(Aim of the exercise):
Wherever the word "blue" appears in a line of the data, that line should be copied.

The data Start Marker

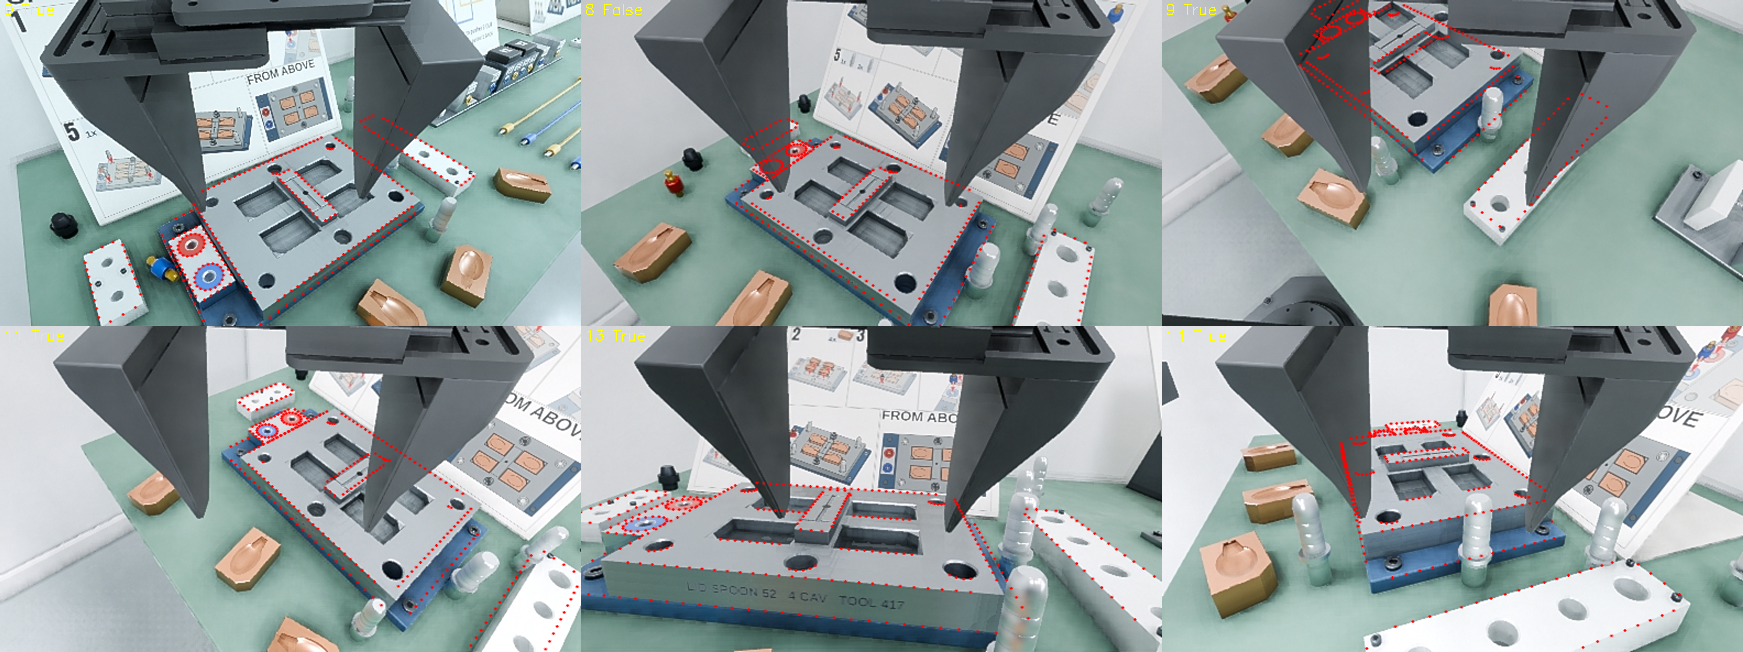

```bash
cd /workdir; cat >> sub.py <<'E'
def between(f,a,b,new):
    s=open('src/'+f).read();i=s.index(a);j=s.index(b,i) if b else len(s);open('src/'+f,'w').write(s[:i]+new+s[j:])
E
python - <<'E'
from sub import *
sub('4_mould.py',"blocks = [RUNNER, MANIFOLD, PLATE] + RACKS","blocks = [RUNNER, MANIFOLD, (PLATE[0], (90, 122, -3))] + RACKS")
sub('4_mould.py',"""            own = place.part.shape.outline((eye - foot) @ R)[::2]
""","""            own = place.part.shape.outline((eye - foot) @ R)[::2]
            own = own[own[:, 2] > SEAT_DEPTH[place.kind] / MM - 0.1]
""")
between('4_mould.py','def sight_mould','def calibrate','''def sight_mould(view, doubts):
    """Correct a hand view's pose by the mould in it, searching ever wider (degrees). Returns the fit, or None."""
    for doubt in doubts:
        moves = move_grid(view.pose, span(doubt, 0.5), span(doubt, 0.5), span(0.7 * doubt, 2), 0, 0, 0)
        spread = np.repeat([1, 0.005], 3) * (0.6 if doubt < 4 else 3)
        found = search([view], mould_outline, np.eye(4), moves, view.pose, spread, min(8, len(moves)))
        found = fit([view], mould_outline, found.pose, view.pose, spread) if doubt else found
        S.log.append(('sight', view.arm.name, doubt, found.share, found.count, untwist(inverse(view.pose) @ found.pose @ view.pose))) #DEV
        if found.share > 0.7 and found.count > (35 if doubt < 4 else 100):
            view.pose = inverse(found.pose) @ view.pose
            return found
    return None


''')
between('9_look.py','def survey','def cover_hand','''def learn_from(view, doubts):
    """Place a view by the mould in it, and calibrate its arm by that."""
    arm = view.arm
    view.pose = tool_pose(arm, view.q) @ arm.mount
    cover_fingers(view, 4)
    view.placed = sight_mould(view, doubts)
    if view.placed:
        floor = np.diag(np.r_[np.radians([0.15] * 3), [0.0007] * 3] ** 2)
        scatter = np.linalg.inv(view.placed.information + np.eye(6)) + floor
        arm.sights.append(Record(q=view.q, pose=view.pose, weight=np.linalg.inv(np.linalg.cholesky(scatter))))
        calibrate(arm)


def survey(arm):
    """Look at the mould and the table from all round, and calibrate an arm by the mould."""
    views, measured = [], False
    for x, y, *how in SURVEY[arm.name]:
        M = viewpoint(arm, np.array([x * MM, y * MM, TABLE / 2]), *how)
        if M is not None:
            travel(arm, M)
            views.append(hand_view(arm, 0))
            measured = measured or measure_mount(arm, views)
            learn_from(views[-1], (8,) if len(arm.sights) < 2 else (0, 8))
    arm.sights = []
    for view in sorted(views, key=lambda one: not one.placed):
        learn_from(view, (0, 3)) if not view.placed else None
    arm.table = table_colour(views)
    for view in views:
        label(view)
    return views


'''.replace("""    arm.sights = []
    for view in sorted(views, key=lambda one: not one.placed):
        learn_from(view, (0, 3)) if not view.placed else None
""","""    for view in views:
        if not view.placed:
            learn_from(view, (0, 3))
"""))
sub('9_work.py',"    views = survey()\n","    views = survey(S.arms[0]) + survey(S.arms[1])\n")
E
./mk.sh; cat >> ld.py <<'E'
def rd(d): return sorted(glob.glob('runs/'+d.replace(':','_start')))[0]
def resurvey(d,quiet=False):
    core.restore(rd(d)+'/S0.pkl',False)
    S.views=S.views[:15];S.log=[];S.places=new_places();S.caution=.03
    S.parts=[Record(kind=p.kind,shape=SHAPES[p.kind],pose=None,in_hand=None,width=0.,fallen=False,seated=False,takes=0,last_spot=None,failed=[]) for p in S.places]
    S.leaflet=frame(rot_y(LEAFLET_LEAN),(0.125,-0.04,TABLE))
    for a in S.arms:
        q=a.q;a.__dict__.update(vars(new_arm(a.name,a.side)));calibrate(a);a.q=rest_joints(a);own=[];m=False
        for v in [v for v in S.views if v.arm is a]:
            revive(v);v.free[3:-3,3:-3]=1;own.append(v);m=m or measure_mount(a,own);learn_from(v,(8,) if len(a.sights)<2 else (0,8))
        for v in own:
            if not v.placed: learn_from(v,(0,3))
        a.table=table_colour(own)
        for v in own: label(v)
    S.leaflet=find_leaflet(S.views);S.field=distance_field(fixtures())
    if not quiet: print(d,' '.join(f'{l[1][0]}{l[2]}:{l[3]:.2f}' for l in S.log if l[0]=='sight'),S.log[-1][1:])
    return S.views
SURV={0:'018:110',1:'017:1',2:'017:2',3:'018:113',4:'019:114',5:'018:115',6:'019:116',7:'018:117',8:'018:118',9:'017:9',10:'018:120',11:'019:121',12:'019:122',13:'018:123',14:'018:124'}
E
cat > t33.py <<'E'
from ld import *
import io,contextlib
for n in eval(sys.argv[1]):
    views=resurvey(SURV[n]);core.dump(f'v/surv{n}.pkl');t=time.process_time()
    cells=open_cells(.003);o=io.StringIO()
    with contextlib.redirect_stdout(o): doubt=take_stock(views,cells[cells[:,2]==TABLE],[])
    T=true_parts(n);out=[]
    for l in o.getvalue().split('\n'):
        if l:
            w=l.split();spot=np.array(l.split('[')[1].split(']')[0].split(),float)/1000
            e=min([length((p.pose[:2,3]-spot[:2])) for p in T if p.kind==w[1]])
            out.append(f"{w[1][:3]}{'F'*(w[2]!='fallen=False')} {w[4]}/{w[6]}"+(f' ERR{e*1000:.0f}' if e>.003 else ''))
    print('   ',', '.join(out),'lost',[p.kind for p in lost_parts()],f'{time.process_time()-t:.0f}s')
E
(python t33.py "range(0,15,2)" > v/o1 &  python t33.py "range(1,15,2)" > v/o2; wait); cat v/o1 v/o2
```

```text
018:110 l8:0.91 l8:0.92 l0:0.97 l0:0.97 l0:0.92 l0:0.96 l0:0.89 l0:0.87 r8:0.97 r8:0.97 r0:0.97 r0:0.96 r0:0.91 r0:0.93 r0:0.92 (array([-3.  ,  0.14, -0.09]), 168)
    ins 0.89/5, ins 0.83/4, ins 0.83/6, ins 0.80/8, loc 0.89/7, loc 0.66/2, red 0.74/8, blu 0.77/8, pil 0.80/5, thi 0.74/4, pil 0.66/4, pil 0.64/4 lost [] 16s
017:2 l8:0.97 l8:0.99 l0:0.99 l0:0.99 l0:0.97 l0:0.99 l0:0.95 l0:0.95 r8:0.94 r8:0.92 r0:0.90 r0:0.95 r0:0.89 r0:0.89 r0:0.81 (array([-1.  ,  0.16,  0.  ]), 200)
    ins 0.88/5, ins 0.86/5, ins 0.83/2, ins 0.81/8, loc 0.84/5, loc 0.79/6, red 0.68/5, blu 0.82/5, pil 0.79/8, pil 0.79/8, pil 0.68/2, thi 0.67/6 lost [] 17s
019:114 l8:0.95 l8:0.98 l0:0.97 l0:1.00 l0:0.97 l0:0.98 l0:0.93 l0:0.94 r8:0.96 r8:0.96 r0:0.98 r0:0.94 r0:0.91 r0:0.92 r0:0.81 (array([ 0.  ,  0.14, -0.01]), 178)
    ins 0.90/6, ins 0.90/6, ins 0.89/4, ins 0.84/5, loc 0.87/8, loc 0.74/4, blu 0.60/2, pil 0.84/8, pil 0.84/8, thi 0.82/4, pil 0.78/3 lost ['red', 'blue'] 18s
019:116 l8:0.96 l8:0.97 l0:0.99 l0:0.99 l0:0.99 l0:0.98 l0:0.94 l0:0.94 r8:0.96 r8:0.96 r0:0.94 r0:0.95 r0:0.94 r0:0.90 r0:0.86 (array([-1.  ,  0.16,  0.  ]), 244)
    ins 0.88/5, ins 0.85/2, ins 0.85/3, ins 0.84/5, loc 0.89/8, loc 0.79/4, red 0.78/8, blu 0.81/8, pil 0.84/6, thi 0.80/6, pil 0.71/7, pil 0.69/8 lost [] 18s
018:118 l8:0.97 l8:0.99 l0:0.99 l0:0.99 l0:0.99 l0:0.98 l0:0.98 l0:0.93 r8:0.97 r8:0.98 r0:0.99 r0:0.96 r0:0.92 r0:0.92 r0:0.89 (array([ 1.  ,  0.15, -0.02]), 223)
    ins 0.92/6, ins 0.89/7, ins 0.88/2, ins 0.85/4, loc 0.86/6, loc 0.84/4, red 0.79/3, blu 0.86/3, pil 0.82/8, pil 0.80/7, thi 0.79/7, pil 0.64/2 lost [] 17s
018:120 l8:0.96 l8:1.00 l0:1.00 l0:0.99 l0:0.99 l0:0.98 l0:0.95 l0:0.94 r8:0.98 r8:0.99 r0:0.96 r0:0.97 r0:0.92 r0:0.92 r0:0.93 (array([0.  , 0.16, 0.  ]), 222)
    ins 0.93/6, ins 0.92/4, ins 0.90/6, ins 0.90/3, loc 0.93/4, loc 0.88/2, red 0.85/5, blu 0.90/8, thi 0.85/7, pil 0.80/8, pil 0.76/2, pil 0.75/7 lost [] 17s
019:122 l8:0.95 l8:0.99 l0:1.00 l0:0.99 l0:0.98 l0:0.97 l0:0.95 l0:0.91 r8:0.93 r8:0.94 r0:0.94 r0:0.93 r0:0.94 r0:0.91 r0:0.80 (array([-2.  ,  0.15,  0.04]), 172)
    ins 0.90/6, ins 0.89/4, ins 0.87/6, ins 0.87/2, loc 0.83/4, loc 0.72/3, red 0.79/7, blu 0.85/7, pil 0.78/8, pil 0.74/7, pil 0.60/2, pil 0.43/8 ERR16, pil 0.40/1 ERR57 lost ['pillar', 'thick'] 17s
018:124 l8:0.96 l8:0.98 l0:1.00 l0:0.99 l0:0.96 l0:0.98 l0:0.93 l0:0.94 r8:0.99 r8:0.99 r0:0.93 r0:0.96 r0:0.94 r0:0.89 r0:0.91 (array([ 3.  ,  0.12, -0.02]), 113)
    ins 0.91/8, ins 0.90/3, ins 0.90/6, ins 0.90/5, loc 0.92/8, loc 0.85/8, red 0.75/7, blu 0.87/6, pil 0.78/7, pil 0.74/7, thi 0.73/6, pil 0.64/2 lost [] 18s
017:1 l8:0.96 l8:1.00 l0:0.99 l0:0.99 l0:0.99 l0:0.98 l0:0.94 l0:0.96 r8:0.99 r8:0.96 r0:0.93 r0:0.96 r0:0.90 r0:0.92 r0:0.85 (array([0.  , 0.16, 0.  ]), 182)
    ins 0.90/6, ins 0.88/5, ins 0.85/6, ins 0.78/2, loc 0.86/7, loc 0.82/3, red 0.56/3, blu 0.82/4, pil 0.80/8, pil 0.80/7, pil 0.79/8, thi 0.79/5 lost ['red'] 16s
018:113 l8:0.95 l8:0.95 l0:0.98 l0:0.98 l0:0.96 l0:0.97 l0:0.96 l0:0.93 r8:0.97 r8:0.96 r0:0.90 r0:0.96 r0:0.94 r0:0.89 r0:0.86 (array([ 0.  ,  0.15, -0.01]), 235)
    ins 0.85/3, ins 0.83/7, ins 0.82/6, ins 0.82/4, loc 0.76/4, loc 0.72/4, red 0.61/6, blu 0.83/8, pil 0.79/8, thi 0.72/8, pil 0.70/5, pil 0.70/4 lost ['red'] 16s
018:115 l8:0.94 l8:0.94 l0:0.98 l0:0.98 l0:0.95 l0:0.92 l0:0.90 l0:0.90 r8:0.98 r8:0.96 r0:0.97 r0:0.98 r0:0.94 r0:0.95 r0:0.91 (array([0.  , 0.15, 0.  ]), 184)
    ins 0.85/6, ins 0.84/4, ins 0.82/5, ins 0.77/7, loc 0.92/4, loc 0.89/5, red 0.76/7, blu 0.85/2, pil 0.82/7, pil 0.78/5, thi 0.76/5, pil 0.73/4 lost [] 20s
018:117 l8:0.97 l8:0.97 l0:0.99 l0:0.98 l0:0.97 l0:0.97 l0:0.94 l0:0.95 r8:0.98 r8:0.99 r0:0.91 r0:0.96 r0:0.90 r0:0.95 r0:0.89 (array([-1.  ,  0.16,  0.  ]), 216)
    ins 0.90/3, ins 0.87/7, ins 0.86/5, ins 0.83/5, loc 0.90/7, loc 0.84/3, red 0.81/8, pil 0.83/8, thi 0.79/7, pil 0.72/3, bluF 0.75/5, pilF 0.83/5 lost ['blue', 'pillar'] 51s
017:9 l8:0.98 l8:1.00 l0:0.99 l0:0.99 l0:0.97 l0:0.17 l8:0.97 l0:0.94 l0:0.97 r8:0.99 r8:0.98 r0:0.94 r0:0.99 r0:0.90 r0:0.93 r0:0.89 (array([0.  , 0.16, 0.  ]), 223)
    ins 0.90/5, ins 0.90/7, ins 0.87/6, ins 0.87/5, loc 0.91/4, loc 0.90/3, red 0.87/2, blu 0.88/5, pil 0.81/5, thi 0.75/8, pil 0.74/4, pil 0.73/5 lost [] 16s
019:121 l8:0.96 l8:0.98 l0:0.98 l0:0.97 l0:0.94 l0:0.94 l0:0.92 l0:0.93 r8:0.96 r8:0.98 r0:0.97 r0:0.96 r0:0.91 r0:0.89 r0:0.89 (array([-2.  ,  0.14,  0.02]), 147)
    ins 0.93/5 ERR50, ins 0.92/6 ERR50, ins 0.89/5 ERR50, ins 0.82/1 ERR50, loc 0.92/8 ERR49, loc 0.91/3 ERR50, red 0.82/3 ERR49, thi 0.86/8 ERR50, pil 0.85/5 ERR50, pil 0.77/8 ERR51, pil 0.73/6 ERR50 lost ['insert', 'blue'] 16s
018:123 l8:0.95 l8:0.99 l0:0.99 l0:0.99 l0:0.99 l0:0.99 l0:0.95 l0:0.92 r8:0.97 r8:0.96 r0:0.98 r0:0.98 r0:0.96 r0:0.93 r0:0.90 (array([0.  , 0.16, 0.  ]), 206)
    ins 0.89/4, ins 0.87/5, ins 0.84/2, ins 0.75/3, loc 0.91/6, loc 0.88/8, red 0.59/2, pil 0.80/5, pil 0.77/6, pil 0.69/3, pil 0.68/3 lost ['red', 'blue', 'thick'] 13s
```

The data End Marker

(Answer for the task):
    ins 0.90/6, ins 0.90/6, ins 0.89/4, ins 0.84/5, loc 0.87/8, loc 0.74/4, blu 0.60/2, pil 0.84/8, pil 0.84/8, thi 0.82/4, pil 0.78/3 lost ['red', 'blue'] 18s
    ins 0.90/3, ins 0.87/7, ins 0.86/5, ins 0.83/5, loc 0.90/7, loc 0.84/3, red 0.81/8, pil 0.83/8, thi 0.79/7, pil 0.72/3, bluF 0.75/5, pilF 0.83/5 lost ['blue', 'pillar'] 51s
    ins 0.93/5 ERR50, ins 0.92/6 ERR50, ins 0.89/5 ERR50, ins 0.82/1 ERR50, loc 0.92/8 ERR49, loc 0.91/3 ERR50, red 0.82/3 ERR49, thi 0.86/8 ERR50, pil 0.85/5 ERR50, pil 0.77/8 ERR51, pil 0.73/6 ERR50 lost ['insert', 'blue'] 16s
    ins 0.89/4, ins 0.87/5, ins 0.84/2, ins 0.75/3, loc 0.91/6, loc 0.88/8, red 0.59/2, pil 0.80/5, pil 0.77/6, pil 0.69/3, pil 0.68/3 lost ['red', 'blue', 'thick'] 13s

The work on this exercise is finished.